In 1986, he completed an MBA from the University of California, Los Angeles with a focus on finance and accounting, and forged a career as an entrepreneur beginning in the mid-80's.

== International competition ==
A member of the U.S. National team from 1976 to 1988, after graduating Stanford he moved to Los Angeles in the beginning of the 1980s to focus more intensely on his US Team training. In international competition, he received gold medals at the Pan American Games in 1979 in San Juan, Puerto, Rico, in 1983 in Caracas, Venezuela, and in 1987 in Indianapolis, Indiana. In 1979, he won a team gold medal at the Student University Games in Mexico, City, Mexico. He won a silver medal at the 1986 Goodwill Games Team, took a fifth place at the 1982 World Championships in Guayaquil, Ecuador, and played with the U.S. team that took fourth place at the 1986 World Championships in Madrid, Spain.

==Olympics==
Burke qualified for the 1980 Moscow Olympics, but the U.S. did not compete due to their boycott of the event protesting Human rights violations in Russia.

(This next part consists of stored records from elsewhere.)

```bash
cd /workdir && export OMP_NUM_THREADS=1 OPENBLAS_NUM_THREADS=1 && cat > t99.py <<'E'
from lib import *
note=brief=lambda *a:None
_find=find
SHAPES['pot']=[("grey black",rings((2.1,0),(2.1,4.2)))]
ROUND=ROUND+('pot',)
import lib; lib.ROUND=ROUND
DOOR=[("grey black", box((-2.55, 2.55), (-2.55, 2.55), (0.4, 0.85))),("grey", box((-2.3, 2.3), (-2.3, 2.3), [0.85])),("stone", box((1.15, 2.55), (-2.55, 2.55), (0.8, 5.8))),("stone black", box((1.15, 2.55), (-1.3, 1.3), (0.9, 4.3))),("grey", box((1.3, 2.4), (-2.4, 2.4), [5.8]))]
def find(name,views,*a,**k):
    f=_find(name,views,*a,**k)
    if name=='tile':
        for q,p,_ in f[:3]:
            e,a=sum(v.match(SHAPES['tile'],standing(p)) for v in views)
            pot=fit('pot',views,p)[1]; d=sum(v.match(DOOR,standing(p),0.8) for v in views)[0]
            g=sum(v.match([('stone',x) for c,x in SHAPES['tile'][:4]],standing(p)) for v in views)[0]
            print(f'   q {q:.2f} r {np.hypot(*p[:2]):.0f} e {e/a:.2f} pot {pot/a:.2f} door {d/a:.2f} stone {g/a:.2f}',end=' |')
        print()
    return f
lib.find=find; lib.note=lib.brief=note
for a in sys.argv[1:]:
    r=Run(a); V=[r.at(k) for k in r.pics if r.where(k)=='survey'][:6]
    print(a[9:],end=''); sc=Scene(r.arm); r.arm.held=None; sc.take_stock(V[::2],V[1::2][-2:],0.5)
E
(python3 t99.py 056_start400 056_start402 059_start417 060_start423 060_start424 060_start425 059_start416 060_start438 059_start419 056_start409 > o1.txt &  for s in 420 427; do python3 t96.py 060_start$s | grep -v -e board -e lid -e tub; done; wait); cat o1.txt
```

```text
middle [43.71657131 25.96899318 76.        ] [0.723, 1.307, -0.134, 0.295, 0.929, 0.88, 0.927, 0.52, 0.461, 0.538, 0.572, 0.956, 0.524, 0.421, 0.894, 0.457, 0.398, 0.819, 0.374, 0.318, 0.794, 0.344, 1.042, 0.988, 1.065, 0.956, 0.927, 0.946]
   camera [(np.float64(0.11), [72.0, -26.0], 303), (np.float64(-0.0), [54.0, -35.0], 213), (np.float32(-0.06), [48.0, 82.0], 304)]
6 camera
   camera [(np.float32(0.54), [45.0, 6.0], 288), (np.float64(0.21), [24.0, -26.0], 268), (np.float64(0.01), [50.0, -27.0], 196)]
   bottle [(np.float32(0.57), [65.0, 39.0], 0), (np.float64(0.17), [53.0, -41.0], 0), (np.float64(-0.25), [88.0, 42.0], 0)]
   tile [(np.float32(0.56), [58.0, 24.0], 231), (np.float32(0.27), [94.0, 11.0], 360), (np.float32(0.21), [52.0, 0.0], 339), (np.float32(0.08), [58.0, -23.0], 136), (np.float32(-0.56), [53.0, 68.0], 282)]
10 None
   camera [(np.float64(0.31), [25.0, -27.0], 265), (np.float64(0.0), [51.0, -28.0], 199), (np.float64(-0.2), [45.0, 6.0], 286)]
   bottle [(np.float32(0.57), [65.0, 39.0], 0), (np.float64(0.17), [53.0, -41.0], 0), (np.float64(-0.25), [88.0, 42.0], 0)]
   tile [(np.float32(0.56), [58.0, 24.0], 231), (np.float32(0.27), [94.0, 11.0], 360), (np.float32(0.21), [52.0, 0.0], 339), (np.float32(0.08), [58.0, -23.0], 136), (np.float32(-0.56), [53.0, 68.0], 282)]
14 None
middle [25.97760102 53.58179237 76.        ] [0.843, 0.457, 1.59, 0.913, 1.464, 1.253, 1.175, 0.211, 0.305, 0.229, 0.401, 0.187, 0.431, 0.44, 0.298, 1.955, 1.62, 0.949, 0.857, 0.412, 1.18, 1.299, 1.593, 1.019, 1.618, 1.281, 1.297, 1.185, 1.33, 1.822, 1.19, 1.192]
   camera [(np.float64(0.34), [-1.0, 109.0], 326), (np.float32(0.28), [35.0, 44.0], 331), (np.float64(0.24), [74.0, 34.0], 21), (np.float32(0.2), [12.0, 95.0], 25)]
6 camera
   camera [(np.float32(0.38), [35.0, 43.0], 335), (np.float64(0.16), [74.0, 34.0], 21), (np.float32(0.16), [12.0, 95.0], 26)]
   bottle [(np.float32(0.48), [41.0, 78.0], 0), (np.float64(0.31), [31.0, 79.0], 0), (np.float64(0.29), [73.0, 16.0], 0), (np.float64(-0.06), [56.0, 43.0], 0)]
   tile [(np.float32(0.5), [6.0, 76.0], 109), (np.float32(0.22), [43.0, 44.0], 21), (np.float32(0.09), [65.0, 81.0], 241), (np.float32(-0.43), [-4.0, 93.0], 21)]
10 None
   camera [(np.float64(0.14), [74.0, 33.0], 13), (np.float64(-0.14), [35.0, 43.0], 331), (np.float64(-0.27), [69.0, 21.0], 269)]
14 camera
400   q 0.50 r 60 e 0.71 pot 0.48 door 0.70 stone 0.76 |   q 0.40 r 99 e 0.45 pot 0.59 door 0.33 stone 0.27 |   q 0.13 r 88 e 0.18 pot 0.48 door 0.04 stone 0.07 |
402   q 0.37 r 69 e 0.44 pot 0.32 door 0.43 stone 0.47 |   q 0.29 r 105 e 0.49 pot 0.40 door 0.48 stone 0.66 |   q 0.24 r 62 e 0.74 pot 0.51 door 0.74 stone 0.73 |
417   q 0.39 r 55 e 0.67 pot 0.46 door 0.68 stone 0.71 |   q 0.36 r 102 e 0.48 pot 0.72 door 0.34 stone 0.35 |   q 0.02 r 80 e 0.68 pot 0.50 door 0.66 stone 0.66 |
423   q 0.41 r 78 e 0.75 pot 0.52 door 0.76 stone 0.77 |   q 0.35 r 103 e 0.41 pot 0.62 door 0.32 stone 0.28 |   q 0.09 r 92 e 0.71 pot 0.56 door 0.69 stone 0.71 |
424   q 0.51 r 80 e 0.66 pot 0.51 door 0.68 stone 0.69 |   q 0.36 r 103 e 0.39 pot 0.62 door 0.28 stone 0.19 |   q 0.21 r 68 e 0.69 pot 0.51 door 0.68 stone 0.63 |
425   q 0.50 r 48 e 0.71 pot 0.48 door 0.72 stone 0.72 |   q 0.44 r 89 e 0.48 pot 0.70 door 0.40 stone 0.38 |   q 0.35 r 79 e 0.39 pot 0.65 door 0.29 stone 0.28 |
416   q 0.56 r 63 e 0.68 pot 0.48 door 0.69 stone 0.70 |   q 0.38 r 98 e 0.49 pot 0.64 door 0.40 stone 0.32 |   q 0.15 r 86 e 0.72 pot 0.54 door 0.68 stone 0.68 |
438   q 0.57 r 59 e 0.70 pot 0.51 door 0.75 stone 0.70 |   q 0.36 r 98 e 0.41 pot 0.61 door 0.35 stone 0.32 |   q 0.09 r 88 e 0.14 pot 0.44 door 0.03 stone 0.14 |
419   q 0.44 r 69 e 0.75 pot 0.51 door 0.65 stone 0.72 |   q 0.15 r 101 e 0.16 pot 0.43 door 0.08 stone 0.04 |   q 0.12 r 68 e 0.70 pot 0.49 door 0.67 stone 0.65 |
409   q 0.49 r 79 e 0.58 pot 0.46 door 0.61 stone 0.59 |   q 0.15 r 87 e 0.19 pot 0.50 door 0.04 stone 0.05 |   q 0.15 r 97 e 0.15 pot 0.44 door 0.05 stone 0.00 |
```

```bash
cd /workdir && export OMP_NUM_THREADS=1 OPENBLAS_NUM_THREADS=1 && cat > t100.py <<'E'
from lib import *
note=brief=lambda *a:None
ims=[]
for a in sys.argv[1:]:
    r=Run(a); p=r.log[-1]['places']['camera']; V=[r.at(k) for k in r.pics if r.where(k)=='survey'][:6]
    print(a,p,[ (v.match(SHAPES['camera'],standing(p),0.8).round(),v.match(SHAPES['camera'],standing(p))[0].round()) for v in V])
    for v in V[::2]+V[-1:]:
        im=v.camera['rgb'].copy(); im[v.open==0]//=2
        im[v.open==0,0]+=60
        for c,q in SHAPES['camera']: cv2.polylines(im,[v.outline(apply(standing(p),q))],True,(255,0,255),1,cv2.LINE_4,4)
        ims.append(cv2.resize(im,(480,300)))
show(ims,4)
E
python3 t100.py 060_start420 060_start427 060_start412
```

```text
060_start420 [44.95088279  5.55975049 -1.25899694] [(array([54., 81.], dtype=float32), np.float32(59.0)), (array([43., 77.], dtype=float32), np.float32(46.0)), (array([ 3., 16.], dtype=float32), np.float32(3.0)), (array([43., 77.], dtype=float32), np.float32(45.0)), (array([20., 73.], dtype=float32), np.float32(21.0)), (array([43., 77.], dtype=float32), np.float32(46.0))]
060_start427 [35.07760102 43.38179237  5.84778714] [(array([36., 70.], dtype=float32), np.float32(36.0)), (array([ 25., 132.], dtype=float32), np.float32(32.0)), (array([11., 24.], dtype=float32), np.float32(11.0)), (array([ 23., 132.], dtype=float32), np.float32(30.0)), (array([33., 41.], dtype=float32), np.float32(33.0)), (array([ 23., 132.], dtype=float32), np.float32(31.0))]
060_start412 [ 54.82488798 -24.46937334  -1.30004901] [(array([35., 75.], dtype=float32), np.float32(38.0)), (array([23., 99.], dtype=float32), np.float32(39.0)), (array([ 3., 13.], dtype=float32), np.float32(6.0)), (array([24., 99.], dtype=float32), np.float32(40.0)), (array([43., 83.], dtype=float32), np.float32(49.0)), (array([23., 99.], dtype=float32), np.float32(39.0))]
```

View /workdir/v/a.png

==1984 Los Angeles Olympic silver==
Burke won a silver medal at the 1984 Summer Olympics in Los Angeles in the Men's Olympic water polo championship, where he was managed by Hall of Fame and Olympic Head Coach Monte Nitzkowski. The teams from Yugoslavia, Italy, the Soviet Union, Hungary and Spain were the pre-Olympic favorites to medal in water polo. Responding to the U.S. boycott of the 1980 Moscow Olympics, the teams from Hungary and Russia did not attend in 1984. The U.S. and Yugoslavia won their first three matches, and met in the final game to determine who would take the gold and silver medals. Going into the third quarter of play, the U.S. team held a late 5–2 advantage over Yugoslavia, but were unable to make another goal, and Yugoslavia tied the score 5–5 with three unanswered goals, winning due having scored more total goals in Olympic play. Yugoslavia took the gold, West Germany the Bronze and Spain placed fourth.

===Honors===
In 1994, he was inducted into the USA Water Polo Hall of Fame.

===Marriages===
On August 25, 1984, shortly after the Olympics, at age 27 he married Candy Costie, of Seattle, Washington at St. Paul's Episcopal Church in Modesto, California, though the marriage ended in divorce after around eight years. Costie, originally from Seattle, Washington, was a 1984 Olympic gold medalist in duet synchronized swimming. While living in Lake Oswego, Oregon, at age 36 Burke married Barbara Joanna Allen around June, 1993. The couple would raise around four children.

==Professions==
In professional pursuits, around 1984 he and his wife Candy Costie formed Integrated Bakery Resources (IBR) in Lake Oswego, Oregon, a company that performed research on baking bread. Working over two decades in the business of baking, he started Innovative Cereal Systems (ICS) around 1985, a bread enzyme research company that performed research on enzymes, and serviced commercial bakeries. In 2005, Associated British Foods purchased his company Innovative Cereal Systems, and Cargil, a larger company with greater financial resources, and geographic scope, purchased his company Integrated Bakery Resources, which would eventually produce and market a range of baking related products including bread, bagel, and English Muffin mixes. He stayed as an executive with Cargill for around four years, then formed Whiteboard team, a consulting company. He was the owner of the Original Baking Company on West Avenue in Portland, Oregon.